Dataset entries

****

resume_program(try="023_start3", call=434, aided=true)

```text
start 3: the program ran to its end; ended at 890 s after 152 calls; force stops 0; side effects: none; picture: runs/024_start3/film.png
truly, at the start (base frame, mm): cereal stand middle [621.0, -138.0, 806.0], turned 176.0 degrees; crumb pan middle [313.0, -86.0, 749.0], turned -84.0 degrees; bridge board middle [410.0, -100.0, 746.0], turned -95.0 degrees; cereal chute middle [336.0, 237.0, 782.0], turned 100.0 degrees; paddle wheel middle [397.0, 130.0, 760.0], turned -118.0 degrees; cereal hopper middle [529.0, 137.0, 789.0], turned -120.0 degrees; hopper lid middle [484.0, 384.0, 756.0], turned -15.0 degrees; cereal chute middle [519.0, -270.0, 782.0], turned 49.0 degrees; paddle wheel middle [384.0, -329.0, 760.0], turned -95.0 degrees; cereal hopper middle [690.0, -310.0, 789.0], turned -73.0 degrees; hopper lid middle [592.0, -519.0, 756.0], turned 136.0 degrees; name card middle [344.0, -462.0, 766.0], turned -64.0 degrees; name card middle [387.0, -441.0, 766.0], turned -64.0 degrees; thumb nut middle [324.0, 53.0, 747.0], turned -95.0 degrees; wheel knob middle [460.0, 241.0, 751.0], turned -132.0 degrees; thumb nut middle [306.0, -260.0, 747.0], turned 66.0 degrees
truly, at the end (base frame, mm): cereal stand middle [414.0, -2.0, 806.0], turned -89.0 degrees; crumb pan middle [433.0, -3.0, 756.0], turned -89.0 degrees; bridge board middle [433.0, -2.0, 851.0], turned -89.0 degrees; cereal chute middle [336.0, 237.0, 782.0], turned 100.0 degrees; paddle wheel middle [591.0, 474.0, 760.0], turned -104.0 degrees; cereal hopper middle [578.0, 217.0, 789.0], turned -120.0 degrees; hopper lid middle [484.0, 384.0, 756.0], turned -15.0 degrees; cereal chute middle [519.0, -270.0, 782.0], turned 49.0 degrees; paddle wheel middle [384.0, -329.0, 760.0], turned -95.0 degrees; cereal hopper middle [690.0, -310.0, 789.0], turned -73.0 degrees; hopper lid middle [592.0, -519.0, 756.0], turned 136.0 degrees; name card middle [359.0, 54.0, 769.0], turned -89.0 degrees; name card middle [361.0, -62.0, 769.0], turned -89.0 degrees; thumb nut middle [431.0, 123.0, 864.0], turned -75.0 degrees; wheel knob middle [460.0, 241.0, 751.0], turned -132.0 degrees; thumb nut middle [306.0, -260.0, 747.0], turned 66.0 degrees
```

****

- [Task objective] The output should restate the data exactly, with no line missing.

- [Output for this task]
resume_program(try="023_start3", call=434, aided=true)

```text
start 3: the program ran to its end; ended at 890 s after 152 calls; force stops 0; side effects: none; picture: runs/024_start3/film.png
truly, at the start (base frame, mm): cereal stand middle [621.0, -138.0, 806.0], turned 176.0 degrees; crumb pan middle [313.0, -86.0, 749.0], turned -84.0 degrees; bridge board middle [410.0, -100.0, 746.0], turned -95.0 degrees; cereal chute middle [336.0, 237.0, 782.0], turned 100.0 degrees; paddle wheel middle [397.0, 130.0, 760.0], turned -118.0 degrees; cereal hopper middle [529.0, 137.0, 789.0], turned -120.0 degrees; hopper lid middle [484.0, 384.0, 756.0], turned -15.0 degrees; cereal chute middle [519.0, -270.0, 782.0], turned 49.0 degrees; paddle wheel middle [384.0, -329.0, 760.0], turned -95.0 degrees; cereal hopper middle [690.0, -310.0, 789.0], turned -73.0 degrees; hopper lid middle [592.0, -519.0, 756.0], turned 136.0 degrees; name card middle [344.0, -462.0, 766.0], turned -64.0 degrees; name card middle [387.0, -441.0, 766.0], turned -64.0 degrees; thumb nut middle [324.0, 53.0, 747.0], turned -95.0 degrees; wheel knob middle [460.0, 241.0, 751.0], turned -132.0 degrees; thumb nut middle [306.0, -260.0, 747.0], turned 66.0 degrees
truly, at the end (base frame, mm): cereal stand middle [414.0, -2.0, 806.0], turned -89.0 degrees; crumb pan middle [433.0, -3.0, 756.0], turned -89.0 degrees; bridge board middle [433.0, -2.0, 851.0], turned -89.0 degrees; cereal chute middle [336.0, 237.0, 782.0], turned 100.0 degrees; paddle wheel middle [591.0, 474.0, 760.0], turned -104.0 degrees; cereal hopper middle [578.0, 217.0, 789.0], turned -120.0 degrees; hopper lid middle [484.0, 384.0, 756.0], turned -15.0 degrees; cereal chute middle [519.0, -270.0, 782.0], turned 49.0 degrees; paddle wheel middle [384.0, -329.0, 760.0], turned -95.0 degrees; cereal hopper middle [690.0, -310.0, 789.0], turned -73.0 degrees; hopper lid middle [592.0, -519.0, 756.0], turned 136.0 degrees; name card middle [359.0, 54.0, 769.0], turned -89.0 degrees; name card middle [361.0, -62.0, 769.0], turned -89.0 degrees; thumb nut middle [431.0, 123.0, 864.0], turned -75.0 degrees; wheel knob middle [460.0, 241.0, 751.0], turned -132.0 degrees; thumb nut middle [306.0, -260.0, 747.0], turned 66.0 degrees
```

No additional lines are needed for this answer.